When blood flow to the brain ceases as the result of a blood clot, trauma, or injury, the brain suffers from a shortage of oxygen. Such an incident is known as a stroke and it can result in the death of neurons and the loss of those functions to which the dead neurons contributed. Treatment for stroke is largely supportive, but regenerative treatments that replace the dead neurons would be the most ideal treatment.
A research consortium at Lund University in Lund, Sweden has found that neurons made from induced pluripotent stem cells integrate into the brains of mice that had suffered strokes. This experiment takes a closer step towards the development of a regenerative treatment for strokes.
In the aftermath of a stroke, nerve cells in the brain die. At the Lund Stem Cell Center, the research groups of Zaal Kokaia and Olle Lindvall teamed up to develop a stem cell-based method to treat stroke patients.
After a stroke, the cerebal cortex tends to take the bulk of the damage and neuron loss from the cerebral cortex underlies many of the symptoms following a stroke, such a paralysis and speech problems. The method developed by the Lund Institute scientists should make it possible to generate nerve cells for transplantation from the patient’s own skin cells.
First, the Lund team isolated skin fibroblasts from the afflicted mice and used genetic engineering techniques to convert them into induced pluripotent stem cells (iPSCs), which have many of the differentiation capabilities of embryonic stem cells. These iPSC lines were differentiated into cortical neurons, which tend to populate the cerebral cortex. However, transplanting fully differentiated neurons into the brain tend to not work terribly well because the mature neurons are unable to divide and have poor abilities to connect with other cells. Therefore, the neuron progenitor cells that will give rise to cortical neurons are a better candidate for transplantation.

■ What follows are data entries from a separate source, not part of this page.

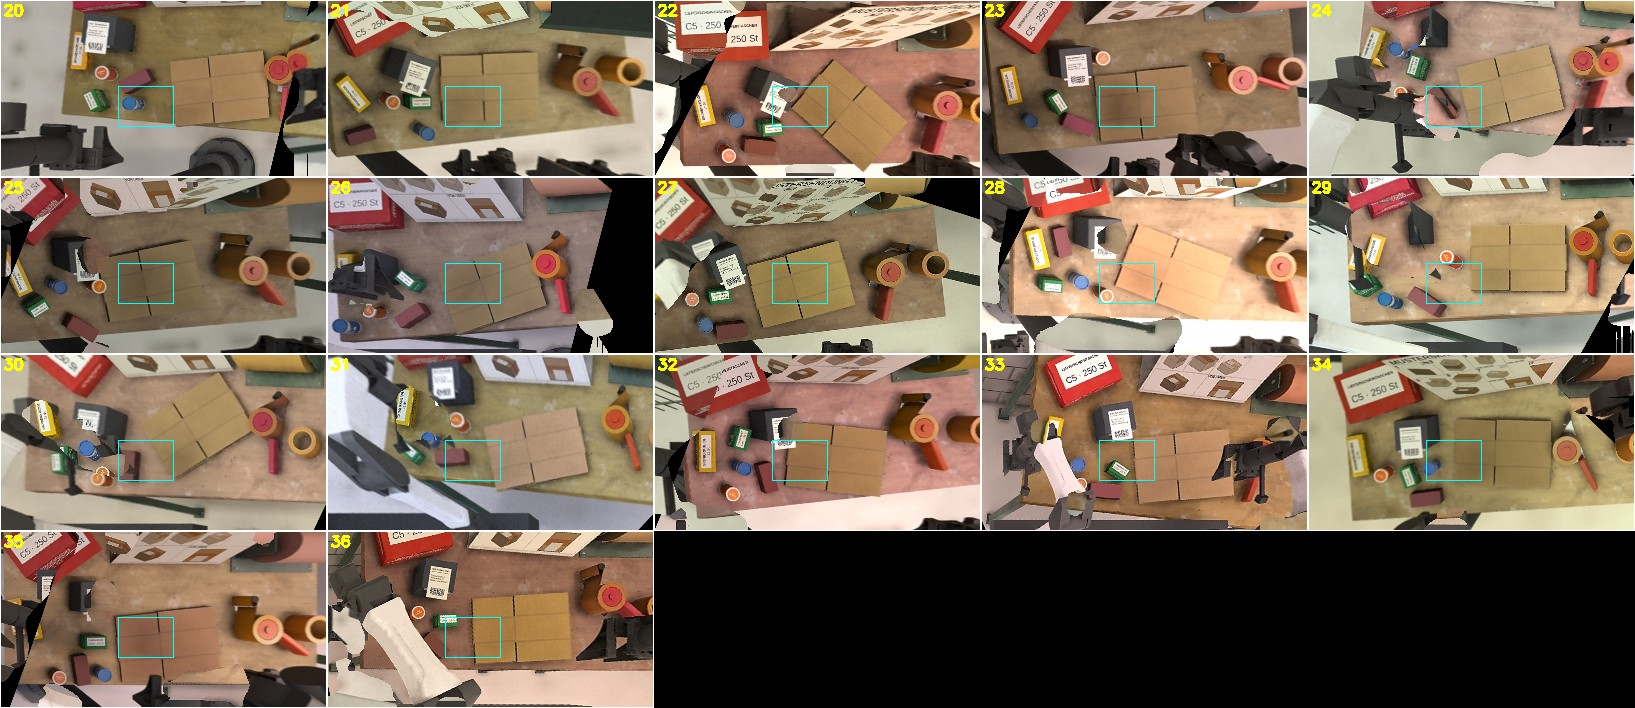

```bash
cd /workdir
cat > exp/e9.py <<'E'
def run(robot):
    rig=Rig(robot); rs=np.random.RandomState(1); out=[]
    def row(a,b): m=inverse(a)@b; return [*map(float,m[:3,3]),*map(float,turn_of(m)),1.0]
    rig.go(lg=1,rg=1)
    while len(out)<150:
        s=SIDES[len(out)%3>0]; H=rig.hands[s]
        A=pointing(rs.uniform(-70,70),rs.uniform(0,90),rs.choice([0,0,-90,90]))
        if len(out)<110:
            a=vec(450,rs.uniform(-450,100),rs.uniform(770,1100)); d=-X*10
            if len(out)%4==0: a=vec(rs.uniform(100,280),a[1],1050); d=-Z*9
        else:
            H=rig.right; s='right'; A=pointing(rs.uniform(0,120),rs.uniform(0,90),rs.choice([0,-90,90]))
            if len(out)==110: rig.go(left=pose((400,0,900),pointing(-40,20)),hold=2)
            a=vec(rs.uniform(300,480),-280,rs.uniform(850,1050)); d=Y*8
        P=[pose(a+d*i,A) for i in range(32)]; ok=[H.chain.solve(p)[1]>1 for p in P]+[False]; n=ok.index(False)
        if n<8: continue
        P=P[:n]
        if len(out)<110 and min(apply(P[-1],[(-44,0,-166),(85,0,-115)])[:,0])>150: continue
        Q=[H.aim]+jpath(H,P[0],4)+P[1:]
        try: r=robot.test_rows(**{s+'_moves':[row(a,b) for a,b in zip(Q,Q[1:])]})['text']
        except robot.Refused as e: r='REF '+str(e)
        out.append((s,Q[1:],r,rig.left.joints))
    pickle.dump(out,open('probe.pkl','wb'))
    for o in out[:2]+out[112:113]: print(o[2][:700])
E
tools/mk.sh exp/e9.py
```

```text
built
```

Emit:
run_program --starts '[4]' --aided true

After generating long-term self-renewing neuroepithelial-like stem cells from iPSCs in the laboratory, the Lund group scientists showed that these stem cells could give rise to neural progenitors that expressed the types of genes found in mature cortical neurons. When these neural progenitor cells were transplanted into rats that had suffered strokes, two months after transplantation, the cortically fated cells showed less proliferation and more efficient differentiation into mature neurons with the right shape, size, and structure of cortical neurons and expressed the same proteins as cortical neurons. These tranplanted cells also extended more axons than those cells that were not fated to form cortical neurons. Transplantation of both the cortical neuron-fated and non-cortical neuron-fated cells caused recovery of the impaired function in the stepping test in comparison to controls. At 5 months after stroke, there was no tumor formation and the grafted cells had all the electrophysiological properties of mature neurons and showed full evidence that they had integrated into the existing neural circuitry.
These results are very promising and represent a very early but important step towards a stem cell-based treatment for stroke in patients. Further experimental studies are necessary if these experiments are to be translated into the clinic in a responsible way.